Section 4 provides that where the making of the arbitration agreement is in issue, the court "shall proceed summarily" to try the issue. It is logically impossible for a court to conduct a trial and simultaneously stay its own proceedings. The USAA commands the district court to try the making of the agreement first. The district court must, by necessity, deny a motion to stay while it conducts the trial. In denying NCR's motion to stay, that is all the district court did here. Section 4 allows the court to deny the motion to stay.*fn9 A denial of a stay because of an issue as to the existence of an arbitration agreement therefore is pursuant to section 4 and nonappealable. The denial of the stay in this case is similar to the denial of a plaintiff's motion for summary judgment in a suit for an injunction because of a disputed issue of fact. Such a denial is a nonappealable interlocutory order. Switzerland Cheese Ass'n v. E. Horne's Market, Inc., 385 U.S. 23, 25, 17 L. Ed. 2d 23, 87 S. Ct. 193 (1966). In Switzerland Cheese, the Court reasoned that such a denial does not touch on the merits of the claim but only relates to pretrial procedures and thus is not interlocutory within the meaning of section 1292(a)(1). Id.

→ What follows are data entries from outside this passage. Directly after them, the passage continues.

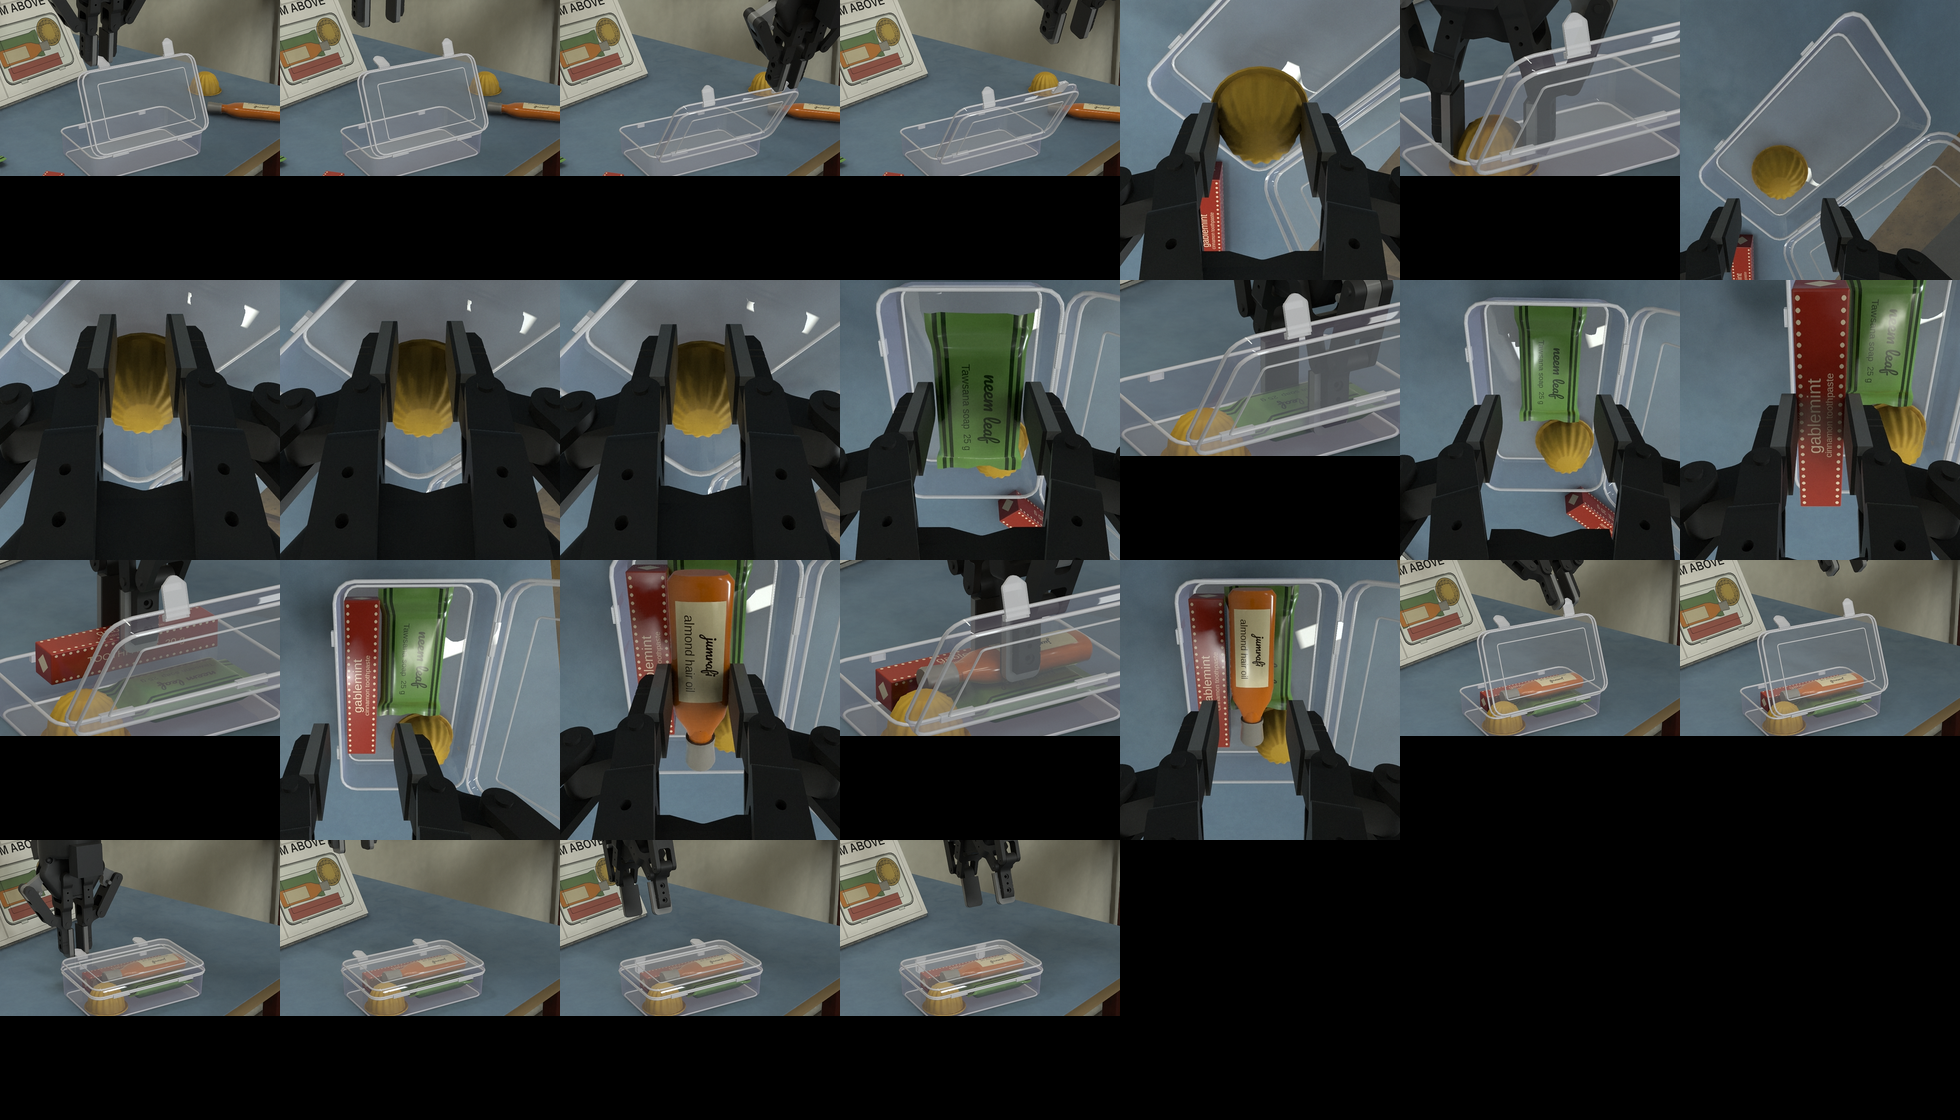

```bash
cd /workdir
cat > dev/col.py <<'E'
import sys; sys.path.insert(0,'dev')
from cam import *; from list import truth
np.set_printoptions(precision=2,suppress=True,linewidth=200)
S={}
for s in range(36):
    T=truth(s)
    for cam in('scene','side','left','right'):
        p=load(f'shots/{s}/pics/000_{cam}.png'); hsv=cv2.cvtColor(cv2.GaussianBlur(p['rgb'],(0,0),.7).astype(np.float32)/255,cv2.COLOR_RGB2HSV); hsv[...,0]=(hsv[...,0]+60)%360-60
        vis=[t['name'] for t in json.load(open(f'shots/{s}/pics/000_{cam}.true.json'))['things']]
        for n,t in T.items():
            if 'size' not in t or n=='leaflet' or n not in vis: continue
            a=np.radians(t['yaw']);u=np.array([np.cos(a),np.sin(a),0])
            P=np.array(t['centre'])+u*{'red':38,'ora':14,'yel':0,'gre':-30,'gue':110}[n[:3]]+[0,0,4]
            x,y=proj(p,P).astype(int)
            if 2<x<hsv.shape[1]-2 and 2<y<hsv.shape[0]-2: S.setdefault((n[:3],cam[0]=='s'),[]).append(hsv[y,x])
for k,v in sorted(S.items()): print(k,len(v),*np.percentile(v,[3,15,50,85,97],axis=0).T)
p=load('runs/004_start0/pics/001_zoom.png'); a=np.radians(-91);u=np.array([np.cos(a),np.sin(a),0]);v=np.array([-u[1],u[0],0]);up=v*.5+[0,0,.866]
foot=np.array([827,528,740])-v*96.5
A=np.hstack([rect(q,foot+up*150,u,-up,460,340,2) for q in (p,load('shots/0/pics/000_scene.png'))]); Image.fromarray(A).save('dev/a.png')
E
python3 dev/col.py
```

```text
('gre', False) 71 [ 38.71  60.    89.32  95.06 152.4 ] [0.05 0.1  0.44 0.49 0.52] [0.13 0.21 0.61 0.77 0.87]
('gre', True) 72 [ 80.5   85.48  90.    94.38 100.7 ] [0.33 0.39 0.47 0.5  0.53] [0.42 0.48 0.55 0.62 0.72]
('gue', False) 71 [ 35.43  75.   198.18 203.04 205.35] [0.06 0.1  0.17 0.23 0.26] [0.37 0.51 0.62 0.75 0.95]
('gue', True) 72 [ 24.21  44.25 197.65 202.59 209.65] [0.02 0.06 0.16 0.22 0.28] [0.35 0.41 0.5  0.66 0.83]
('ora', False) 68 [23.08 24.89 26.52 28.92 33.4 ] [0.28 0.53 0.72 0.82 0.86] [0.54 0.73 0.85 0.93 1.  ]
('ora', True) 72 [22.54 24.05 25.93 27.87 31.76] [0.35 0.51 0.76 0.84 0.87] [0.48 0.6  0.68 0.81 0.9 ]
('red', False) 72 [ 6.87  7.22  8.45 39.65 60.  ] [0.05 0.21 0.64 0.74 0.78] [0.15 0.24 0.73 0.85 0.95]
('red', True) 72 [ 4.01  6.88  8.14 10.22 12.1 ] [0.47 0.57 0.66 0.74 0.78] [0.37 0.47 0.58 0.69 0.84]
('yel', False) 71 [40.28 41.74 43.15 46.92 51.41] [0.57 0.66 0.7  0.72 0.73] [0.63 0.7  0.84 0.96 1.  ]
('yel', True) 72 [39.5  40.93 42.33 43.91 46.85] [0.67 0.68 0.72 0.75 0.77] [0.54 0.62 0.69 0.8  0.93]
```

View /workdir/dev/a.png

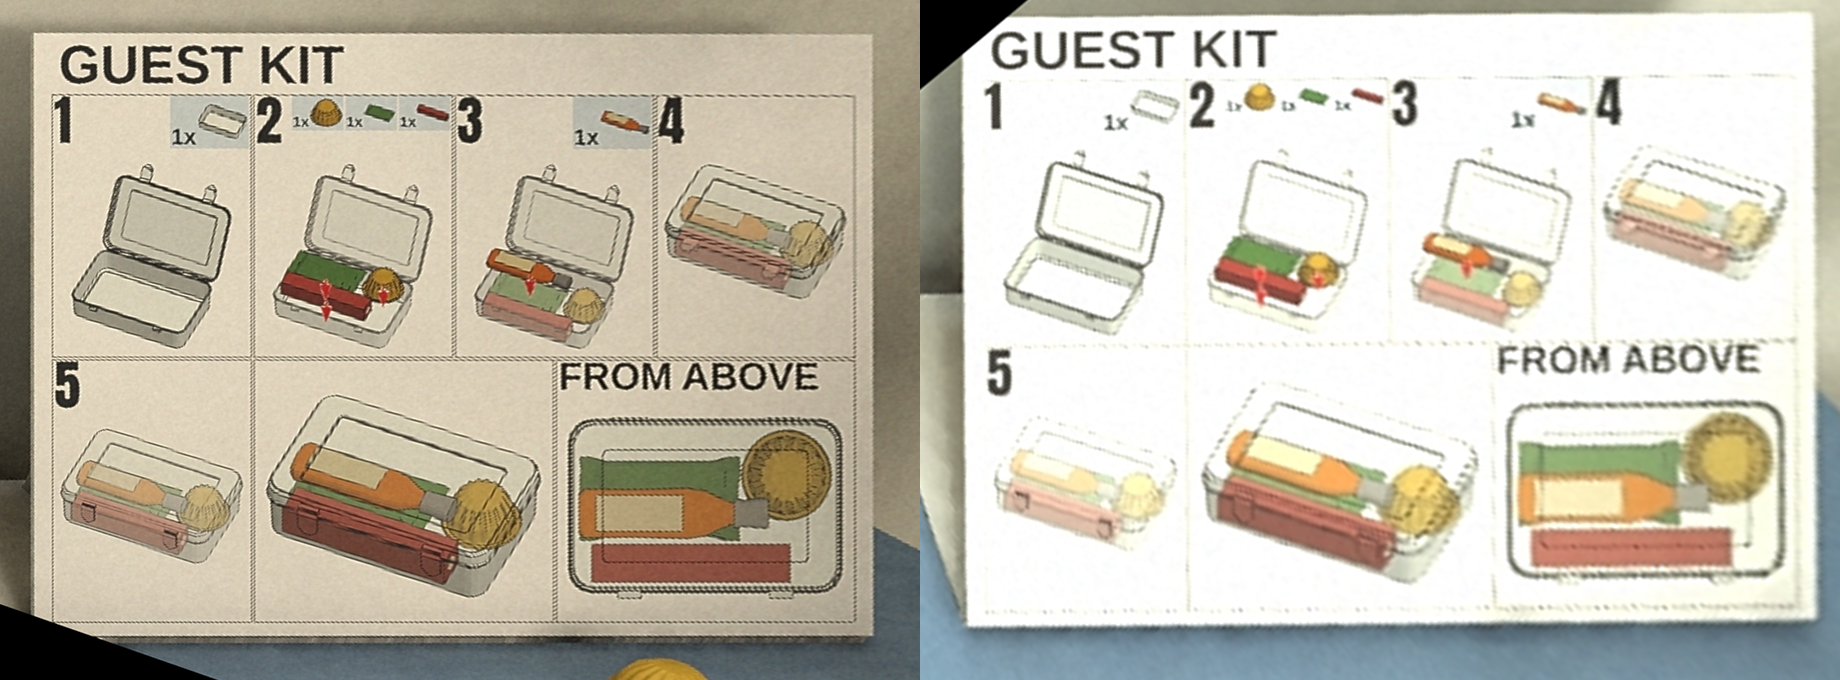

Furthermore, as a practical matter, it is clear that the order here should not be appealable. Section 4 provides that if the jury finds that an agreement for arbitration was made, the court shall summarily direct the parties to proceed with arbitration. In that event, NCR will have received what it seeks -- an order to compel arbitration. See John Thompson Beacon Windows, Inc. v. Ferro, 232 F.2d at 368. As this court has stated, albeit in the context of the final judgment rule of section 1291, "an order is therefore ripe for appeal as soon as it is apparent that subsequent rulings of the trial court are not going to moot the issues that appellant would like to present. . . ." University Life Insurance Co. of America v. Unimarc Ltd., 699 F.2d 846, 849 (7th Cir. 1983). Here, the jury's decision may well moot NCR's appeal.
NCR relies on this court's decision in C. Itoh & Co. v. Jordan International Co., 552 F.2d 1228, 1230 n.2 (7th Cir. 1977), where the court stated that whether an agreement to arbitrate existed was relevant to whether the district court properly denies a stay pending arbitration but not to whether the denial is appealable. In Itoh, the district court never made a determination as to whether an arbitration agreement existed. The stay was not denied pending a trial on the existence of an agreement; the stay was denied pending a trial on the merits of the allegedly arbitrable issues. Thus, Itoh is clearly distinguishable.
Finally, we note the strong federal policy against permitting piecemeal appeals. The general rule is that a party can appeal only a final judgment. 28 U.S.C. § 1291 (1976). Section 1292(a)(1) and the Enelow-Ettelson doctrine are exceptions to the rule, but these exceptions are limited and must be strictly construed. Whyte v. THinc Consulting Group International, 659 F.2d at 819. This is particularly true in arbitration cases. The purpose of the USAA is to establish a speedy and efficient method of resolving controversies with a minimum of judicial interference. Permitting appeals from every order entered by the district court allows arbitration cases to become "monuments to delay because of the litigation and appeals antecedent to the actual arbitration." Standard Chlorine of Delaware, Inc. v. Leonard, 384 F.2d 304, 305 (2d Cir. 1967), quoted in Ohio-Sealy Mattress Manufacturing Co. v. Duncan, 714 F.2d at 744.